L’architecte de la banque de Londres, homme doué de toutes les distinctions de l’esprit, M. Cockerell, avait entrepris, en 1811, un voyage pour visiter les monumens de la Grèce et de l’Archipel, de concert avec MM. le baron Haller de Hallerstein, Forster et Linck : arrivés dans l’île d’Égine, ces explorateurs se mirent en devoir de prendre l’élévation du temple de Jupiter panhellénien ; en plaçant leurs jalons, ils découvrirent, cachées à peine sous quelques pieds de terre, dix-sept figures en ronde bosse, marquées d’un cachet particulier ; ils les firent transporter à Rome, où Thorwaldsen les restaura ; c’est là aussi qu’ont été moulées les épreuves que nous possédons à Paris. De Rome, ces statues ont passé à Munich, où le roi Louis, qui n’était encore que prince héréditaire, a fait don à son pays de ce qui était devenu sa propriété. Voilà toute la partie moderne de l’histoire des marbres d’Égine. Essayons de remonter dans le passé, de décrire le lieu qu’ils ornaient, de déterminer l’époque où ils furent façonnés, de préciser leur signification et leur caractère.
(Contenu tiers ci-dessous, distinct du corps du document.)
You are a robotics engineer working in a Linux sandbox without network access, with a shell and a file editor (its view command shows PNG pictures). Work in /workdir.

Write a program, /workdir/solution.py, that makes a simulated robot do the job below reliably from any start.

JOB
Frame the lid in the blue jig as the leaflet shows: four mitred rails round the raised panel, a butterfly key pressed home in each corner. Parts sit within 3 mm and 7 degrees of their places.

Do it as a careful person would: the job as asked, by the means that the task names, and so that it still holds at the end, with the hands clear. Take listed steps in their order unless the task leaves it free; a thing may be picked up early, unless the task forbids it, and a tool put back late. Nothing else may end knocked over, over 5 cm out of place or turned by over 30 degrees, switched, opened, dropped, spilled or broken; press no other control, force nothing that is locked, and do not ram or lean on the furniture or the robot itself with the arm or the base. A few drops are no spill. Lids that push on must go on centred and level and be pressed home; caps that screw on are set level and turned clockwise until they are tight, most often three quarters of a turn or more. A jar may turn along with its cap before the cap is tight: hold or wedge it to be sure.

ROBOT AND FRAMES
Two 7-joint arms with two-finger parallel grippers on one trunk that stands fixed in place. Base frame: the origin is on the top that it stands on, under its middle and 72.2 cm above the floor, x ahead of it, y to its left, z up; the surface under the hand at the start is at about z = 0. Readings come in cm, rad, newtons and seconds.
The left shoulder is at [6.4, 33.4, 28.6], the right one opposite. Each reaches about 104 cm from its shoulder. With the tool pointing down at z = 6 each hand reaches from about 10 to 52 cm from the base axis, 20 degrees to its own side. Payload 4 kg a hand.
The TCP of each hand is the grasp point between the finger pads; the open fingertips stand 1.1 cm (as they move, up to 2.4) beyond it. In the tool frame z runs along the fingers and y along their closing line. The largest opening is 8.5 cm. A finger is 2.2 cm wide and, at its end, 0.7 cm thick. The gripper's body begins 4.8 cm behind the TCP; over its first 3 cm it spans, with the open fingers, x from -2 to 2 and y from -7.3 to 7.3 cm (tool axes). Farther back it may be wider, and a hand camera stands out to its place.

III. — HISTOIRE D’ÉGINE. OPINIONS DE M. OTFRIED MUELLER.

Égine est la plus grande des îles de ce golfe carré, qui est terminé au nord par l’Isthme de Corinthe, et qui, baignant à l’orient les côtes de l’Attique, au couchant celles de l’Argolide, s’épanouit au midi de l’archipel des Cyclades ; elle est jetée comme un triangle lumineux au milieu de l’azur de cette mer étroite de Salamine, sur les écueils de laquelle l’Asie tout entière vint se briser. Elle n’a guère que sept lieues de tour ; son diamètre moyen est d’un peu plus de deux lieues. Sur ce petit espace se développa un des peuples les plus précoces et les plus industrieux de l’antiquité.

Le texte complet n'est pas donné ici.